Die Zusammenarbeit zwischen Robert Linthe und Paul Weihermüller als klassischem Tandem hat sich in über zwei Jahren eingespielt. Da herrscht spürbar eine große Einigkeit und Zugkraft. Natürlich gehören zum erweiterten Team, sowohl intern als auch extern, viele weitere Menschen dazu. „Die Arbeit bei berlinovo verläuft immer multidimensional“, erklärt der Finanzexperte. Zu dem meist zweiköpfigen Startteam gibt es im Verlauf des Projekts Schnittstellen ins Recht und ins Controlling. Spätestens wenn das Licht der Realisierung erblickt wird und es in die Ausführung geht, kommen Kolleg:innen aus der Technik dazu. Und dann sind natürlich Fachleute aus der „anderen Welt“ involviert. Teilweise sind dies externe Entwickler:innen, die Projekte vorentwickelt haben, Baufirmen, also Generalunternehmer, die die Ausführungen verantworten, begleitet von entsprechenden Planer:innen z.B. für die Hochbauplantechnik. Je nach Nutzungsrat werden die zukünftigen Mieter:innen, wie das Unionhilfswerk, fest in das Projekt eingebunden. Ist berlinovo selbst die Betreiberin, gibt es rechtzeitig einen Austausch mit der Bewirtschaftung. Das verbindende Element? Das Vertrauen in die Fähigkeiten des anderen und das Commitment ans gemeinsame Ziel. Jede:r will die Dinge ins Laufen bringen, ein Rädchen greift in das andere. „Wir wollen ja nicht, dass es nur vollendete Tatsachen gibt und man nur eben rüber ruft: ‚Ist fertig‘.“

Alles für Berlin

Jetzt sind die Schlüssel übergeben, die ersten Bewohner:innen eingezogen und der Rummel, der die eilige Bauphase geprägt hat, ist längst verflogen.

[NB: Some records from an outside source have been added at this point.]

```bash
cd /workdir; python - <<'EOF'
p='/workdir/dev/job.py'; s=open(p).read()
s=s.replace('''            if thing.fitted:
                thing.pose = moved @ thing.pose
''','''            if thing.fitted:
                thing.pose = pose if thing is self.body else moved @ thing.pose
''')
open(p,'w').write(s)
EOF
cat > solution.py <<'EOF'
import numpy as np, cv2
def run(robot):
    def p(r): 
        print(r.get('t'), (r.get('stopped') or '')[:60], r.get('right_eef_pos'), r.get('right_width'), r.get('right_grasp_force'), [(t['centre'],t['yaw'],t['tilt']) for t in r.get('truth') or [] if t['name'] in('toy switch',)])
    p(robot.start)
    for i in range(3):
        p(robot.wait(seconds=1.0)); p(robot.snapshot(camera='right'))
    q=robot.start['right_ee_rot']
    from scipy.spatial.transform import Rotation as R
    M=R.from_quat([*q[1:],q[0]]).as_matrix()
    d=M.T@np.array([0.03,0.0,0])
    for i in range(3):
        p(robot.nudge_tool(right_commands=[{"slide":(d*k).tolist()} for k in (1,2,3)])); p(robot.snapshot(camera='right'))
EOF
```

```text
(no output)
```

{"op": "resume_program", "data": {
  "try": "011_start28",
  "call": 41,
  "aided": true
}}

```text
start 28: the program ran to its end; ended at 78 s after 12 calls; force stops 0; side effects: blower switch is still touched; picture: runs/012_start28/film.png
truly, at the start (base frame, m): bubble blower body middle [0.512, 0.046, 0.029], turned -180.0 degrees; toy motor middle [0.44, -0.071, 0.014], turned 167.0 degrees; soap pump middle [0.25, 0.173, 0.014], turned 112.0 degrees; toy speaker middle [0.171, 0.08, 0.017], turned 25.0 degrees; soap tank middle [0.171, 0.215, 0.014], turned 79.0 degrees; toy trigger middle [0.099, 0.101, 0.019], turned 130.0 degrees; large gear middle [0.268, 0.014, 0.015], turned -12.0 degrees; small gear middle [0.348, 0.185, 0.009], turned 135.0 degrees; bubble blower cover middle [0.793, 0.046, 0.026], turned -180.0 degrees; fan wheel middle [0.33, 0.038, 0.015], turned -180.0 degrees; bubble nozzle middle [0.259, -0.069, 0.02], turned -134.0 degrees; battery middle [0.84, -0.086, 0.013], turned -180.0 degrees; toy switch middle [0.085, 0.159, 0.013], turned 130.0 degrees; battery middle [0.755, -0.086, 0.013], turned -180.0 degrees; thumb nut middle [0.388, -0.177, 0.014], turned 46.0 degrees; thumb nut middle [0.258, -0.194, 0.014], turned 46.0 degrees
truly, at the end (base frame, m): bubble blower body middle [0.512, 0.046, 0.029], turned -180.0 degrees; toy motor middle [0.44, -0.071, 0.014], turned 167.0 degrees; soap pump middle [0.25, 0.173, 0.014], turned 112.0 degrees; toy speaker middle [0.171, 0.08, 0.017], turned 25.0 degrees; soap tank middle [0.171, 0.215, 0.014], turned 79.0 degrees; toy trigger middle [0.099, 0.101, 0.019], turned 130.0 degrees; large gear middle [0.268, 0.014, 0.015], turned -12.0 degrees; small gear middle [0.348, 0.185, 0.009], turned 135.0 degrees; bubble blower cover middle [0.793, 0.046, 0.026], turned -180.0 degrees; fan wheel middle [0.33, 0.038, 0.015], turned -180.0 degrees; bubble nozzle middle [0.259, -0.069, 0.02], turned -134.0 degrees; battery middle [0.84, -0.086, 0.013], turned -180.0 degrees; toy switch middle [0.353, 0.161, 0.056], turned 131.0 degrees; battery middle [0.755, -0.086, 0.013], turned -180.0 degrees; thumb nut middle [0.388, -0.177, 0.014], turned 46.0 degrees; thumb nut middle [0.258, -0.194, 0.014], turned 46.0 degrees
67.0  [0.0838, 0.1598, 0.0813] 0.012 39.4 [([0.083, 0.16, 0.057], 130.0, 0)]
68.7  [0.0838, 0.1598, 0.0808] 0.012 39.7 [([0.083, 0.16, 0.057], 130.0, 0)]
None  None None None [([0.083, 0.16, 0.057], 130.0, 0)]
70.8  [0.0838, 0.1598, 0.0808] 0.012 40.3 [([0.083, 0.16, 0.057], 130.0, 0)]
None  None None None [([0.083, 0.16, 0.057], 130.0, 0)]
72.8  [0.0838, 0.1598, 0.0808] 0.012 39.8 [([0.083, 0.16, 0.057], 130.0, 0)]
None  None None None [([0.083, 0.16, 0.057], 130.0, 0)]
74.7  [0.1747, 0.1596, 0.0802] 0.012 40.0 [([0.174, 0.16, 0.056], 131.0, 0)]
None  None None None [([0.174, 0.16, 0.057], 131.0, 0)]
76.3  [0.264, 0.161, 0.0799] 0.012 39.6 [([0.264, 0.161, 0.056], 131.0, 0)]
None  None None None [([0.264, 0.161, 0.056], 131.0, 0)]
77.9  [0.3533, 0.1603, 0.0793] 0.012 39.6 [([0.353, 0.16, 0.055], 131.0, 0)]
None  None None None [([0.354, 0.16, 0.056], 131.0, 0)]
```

Und es tut gut, heute auf die schöne Fassade eines Neubauprojekts von berlinovo zu schauen, das in vielen Punkten einfach reibungslos funktioniert hat und mit gutem Gewissen an das Unionhilfswerk übergeben werden könnte. Stellt sich abschließend die Frage: Welche Rolle spielt der Standort Berlin für das eigene Engagement? Robert Linthe fährt jeden Abend nach der Arbeit nach Brandenburg zurück und genießt dort die vergleichsweise dörfliche Ruhe. Dennoch hängt sein Herz an seiner Wirkungsstätte. Es bereitet ihm Freude, aus einer Stadt, die beileibe nicht perfekt ist, das Beste rauszuholen und etwas zum Thema Wohnungslosigkeit und Daseinsfürsorge beizutragen. Auch der gebürtige Berliner Paul Weihermüller schätzt es, in einem Unternehmen zu arbeiten, das Verantwortung in seiner Heimat übernimmt. „Sozialen Wohnungsbau können wir ganz gut“, schließt er lächelnd. Sein nächstes Projekt steht schon in den Startlöchern. Für die Caritas, wieder so etwas Erfüllendes.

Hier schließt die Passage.